In his 1945 book, Pfeifer/Orb identified Schmidt as Schleicher's murderer. This theory could never be proven, as those suspected of murder were able to cover their tracks after the killings. Hitler assigned Behrends a secret office in the Prussian House of Representatives, from which he was able to carry out his cover-up activities for the murders. Orth, incidentally, considers the murder to be more likely an accidental killing, as the perpetrators were allegedly overwhelmed.

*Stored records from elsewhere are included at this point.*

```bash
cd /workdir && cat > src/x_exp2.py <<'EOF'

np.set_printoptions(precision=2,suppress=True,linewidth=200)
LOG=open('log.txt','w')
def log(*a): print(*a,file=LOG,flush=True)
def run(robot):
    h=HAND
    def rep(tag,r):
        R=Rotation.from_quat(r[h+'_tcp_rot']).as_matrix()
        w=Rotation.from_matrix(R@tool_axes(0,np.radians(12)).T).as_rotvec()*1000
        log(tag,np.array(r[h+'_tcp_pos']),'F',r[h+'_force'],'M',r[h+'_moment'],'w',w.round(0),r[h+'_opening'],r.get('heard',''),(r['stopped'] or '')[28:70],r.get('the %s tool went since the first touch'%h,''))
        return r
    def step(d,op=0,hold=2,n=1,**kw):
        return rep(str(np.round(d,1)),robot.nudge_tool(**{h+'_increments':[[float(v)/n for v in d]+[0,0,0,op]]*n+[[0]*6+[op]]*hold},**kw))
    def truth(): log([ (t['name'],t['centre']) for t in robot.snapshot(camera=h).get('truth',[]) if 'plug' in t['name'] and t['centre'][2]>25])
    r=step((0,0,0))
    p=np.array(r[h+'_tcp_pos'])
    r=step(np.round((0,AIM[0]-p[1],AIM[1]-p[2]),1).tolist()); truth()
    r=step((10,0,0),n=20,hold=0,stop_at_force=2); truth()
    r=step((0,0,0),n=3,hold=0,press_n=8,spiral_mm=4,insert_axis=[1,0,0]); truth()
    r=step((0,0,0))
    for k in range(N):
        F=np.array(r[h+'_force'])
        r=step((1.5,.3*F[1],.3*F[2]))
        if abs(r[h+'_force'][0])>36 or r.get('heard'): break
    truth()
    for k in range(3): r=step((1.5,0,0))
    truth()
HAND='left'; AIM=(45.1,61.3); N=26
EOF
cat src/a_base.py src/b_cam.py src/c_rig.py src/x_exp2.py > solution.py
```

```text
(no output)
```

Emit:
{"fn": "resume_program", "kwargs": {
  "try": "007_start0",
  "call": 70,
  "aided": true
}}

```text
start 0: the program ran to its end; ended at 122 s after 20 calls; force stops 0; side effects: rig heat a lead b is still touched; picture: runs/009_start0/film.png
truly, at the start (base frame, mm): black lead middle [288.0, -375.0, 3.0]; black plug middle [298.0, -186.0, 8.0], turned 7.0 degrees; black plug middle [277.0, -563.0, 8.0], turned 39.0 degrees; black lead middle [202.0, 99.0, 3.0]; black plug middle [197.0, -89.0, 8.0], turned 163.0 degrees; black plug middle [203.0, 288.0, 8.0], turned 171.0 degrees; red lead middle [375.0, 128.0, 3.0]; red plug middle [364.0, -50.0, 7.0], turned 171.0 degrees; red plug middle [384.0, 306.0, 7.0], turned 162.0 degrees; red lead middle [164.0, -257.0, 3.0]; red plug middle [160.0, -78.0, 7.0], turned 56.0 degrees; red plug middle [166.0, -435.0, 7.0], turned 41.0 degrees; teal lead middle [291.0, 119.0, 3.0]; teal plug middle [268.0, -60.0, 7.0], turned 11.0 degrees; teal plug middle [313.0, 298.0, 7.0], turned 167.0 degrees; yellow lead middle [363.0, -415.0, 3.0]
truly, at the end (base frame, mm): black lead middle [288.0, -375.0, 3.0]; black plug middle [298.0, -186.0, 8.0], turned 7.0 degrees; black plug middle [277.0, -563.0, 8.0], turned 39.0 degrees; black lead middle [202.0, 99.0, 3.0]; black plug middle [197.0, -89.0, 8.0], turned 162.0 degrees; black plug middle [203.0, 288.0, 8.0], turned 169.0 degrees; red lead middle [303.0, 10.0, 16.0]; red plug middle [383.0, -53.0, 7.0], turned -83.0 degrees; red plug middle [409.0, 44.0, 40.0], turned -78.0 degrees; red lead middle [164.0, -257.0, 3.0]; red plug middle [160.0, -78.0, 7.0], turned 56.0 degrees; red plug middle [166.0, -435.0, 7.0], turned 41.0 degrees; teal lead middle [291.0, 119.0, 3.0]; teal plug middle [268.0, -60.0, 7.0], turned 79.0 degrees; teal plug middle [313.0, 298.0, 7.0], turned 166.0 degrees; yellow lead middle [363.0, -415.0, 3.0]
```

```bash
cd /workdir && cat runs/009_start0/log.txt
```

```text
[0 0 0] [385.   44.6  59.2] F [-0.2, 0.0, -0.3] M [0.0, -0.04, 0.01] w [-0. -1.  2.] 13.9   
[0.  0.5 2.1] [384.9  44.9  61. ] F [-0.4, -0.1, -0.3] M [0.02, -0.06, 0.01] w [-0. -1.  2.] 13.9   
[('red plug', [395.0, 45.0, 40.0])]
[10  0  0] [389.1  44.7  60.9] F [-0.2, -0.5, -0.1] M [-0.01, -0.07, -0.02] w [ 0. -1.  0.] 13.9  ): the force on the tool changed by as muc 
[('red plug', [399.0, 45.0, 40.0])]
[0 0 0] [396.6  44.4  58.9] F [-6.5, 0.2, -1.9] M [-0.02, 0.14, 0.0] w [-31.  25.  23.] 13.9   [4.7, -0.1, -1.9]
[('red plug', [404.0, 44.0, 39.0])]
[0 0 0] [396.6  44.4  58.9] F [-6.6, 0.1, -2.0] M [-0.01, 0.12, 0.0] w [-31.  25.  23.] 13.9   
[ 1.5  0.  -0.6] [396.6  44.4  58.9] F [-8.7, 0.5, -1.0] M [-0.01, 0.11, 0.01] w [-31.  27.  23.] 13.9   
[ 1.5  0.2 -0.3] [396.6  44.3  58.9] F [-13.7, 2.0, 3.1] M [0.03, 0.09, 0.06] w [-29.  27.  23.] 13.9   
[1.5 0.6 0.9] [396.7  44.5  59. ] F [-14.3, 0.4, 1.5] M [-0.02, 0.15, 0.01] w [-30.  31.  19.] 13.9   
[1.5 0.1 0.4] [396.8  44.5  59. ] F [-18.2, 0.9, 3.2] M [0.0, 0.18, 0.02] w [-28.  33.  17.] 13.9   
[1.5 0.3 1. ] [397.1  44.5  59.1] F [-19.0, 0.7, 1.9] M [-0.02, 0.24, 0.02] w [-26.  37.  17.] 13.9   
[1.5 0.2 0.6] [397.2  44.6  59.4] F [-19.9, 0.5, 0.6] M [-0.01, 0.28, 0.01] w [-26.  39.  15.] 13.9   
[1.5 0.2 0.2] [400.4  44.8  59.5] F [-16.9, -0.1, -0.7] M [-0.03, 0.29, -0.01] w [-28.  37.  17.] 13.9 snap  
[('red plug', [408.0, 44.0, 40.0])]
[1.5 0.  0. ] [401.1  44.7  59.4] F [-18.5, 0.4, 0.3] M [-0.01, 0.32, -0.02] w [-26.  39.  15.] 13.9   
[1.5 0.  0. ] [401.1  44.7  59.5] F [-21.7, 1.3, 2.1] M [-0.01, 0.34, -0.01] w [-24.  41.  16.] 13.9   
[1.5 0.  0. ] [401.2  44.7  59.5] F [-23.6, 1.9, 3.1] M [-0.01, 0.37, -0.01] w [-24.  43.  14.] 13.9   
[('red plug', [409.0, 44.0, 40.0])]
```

According to accounts, five of the following men from SD Section East and SD Section III were considered to have accompanied Schmidt during the murder: SS-Obertruppführer Kurt Brunow, SS-Obersturmführer Werner Göttsch, SS-Untersturmführer Kurt Graaf, SS-Untersturmführer Richard Gutkaes, SS-Oberscharführer Alfred Naujocks, SS-Mann Josef Pospischil, SS-Obersturmführer Richard Pruchtnow and the following members of SD Section III: SS-Obersturmführer Willy Falkenberg, SS-Untersturmführer Heinz Schildt, V-Mann Ernst Werner, and SS-Obersturmbannführer Walter Sohst.

== Work ==
In the autumn of 1934, Schmidt came to Thuringia, where he initially held the post of a judge in Gotha. From 1936, he became head of the office of State Secretary Walter Ortlepp in the Thuringian Ministry of the Interior.

In April 1938, he became an advisor for the political police in the local police department, which he soon took over as head. Schmidt ultimately held the rank of senior government official.

== Arrest ==
On 28 April 1945, Schmidt was arrested by U.S. military occupation authorities. He spent three years in internment camps, and was released from custody in 1948. Schmidt was questioned, but never charged, over the killing of Schleicher.

== Personal life==
Schmidt married Gerda Küttner in 1937; they had five children. After his first marriage ended in divorce, he married Elli Oetzel in an internment camp in 1948; they had one daughter.

== In the media ==
- Rainer Orth: Der SD-Mann Johannes Schmidt. Der Mörder des Reichskanzlers Kurt von Schleicher? Tectum, Marburg 2012, ISBN 978-3-8288-2872-8. (Magisterarbeit Humboldt-Universität Berlin).

== Sources ==
- Dederichs, M. (2009) Heydrich. The Face of Evil.